Posted by
Russell Standish on
URL: http://friam.383.s1.nabble.com/manifold-in-mathematics-tp3385914p3388546.html
On Tue, Aug 04, 2009 at 03:51:38PM -0600, Nicholas Thompson wrote:
> This is why I like to ask questions of PEOPLE: because when you get
> conflicting answers, you have somewhere to go to try and resolve the
> conflict.
>
> So I have three different definitions of a manifold:
>
> 1. A patchwork made of many patches
>
> 2. The structure of a manifold is encoded by a collection of charts that
> form an atlas.
>
> 3. a "function" that violates the usual function rule that there can be
> only y value for each x value. (or do I have that backwards).
>
> I can map 1 or 2 on to one another, but not three. i think 3. is the most
> like meaning that Holt has in mind because I think he thinks of
> consciousness as analogous to a mathematical formula that generates outputs
> (responses) from inputs(environments).
>
1 & 2 were different ways of saying the same thing - one does need a
definition of patch or chart, though. I think (although I could be
mistaken), each chart (or patch) must be a diffeomorphism (aka smooth
map), although it may be sufficient for them to be continuous. The
reason I say that, is that I don't believe one could consider the
Cantor set to be a manifold.
Most of my experience of manifolds have been smooth manifolds (every
point is surrounded by neighbourhood with a diffeomorphic
chart/patch), with the occasional nod to piecewise smooth manifolds
(has corners). The surface of a sphere is a smooth manifold. The
surface of a cube is not, but it is piecewise smooth.
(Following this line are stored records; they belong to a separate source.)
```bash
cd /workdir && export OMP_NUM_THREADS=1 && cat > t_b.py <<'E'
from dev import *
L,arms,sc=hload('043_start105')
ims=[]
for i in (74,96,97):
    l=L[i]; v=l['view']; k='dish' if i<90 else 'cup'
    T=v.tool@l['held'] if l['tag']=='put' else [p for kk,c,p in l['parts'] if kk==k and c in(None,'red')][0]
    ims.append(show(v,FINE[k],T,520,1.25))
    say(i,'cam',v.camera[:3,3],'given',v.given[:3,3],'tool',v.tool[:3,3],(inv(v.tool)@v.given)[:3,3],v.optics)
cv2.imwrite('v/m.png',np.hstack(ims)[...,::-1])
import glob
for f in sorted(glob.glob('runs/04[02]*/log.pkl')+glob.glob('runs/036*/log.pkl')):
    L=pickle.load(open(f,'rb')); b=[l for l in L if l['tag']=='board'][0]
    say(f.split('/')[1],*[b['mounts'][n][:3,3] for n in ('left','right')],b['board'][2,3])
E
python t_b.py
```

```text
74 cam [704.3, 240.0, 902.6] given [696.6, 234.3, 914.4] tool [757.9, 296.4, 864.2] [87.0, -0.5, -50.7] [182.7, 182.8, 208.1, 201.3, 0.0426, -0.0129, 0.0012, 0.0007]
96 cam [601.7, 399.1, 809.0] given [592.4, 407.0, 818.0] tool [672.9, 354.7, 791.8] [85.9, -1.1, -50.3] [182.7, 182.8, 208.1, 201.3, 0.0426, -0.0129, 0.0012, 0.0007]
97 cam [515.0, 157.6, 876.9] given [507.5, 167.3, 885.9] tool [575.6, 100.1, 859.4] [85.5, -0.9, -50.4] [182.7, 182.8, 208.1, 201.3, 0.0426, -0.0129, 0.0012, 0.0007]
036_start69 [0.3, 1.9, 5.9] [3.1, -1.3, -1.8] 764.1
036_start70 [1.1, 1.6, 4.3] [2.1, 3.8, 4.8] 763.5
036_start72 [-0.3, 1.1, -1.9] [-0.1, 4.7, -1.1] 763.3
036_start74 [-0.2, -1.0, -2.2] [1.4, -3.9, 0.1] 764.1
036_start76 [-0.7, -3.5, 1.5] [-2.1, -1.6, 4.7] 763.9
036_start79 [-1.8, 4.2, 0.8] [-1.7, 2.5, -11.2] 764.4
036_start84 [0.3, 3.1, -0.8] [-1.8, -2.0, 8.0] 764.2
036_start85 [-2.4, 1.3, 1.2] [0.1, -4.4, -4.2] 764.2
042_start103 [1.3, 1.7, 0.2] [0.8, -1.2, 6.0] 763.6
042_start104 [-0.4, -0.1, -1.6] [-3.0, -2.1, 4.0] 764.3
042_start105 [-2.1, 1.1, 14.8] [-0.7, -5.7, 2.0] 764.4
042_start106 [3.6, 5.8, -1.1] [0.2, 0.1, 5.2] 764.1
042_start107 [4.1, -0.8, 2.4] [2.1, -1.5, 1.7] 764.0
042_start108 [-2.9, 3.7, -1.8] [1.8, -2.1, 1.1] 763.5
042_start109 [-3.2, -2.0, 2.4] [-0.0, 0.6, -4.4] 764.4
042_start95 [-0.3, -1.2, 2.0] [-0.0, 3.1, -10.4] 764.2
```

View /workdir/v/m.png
No 3 above was just a way of saying that graphs of suitably smooth functions are
manifolds, but not all manifolds are graphs of functions.
> Thanks, everybody.
>
> Nick
>
> Nicholas S. Thompson
> Emeritus Professor of Psychology and Ethology,
> Clark University (
[hidden email])
>
http://home.earthlink.net/~nickthompson/naturaldesigns/>
>
>
>
> > [Original Message]
> > From: Jochen Fromm <
[hidden email]>
> > To: The Friday Morning Applied Complexity Coffee Group <
[hidden email]>
> > Date: 8/4/2009 6:31:57 PM
> > Subject: Re: [FRIAM] "manifold" in mathematics
> >
> > A manifold can be described as a
> > complex patchwork made of many patches.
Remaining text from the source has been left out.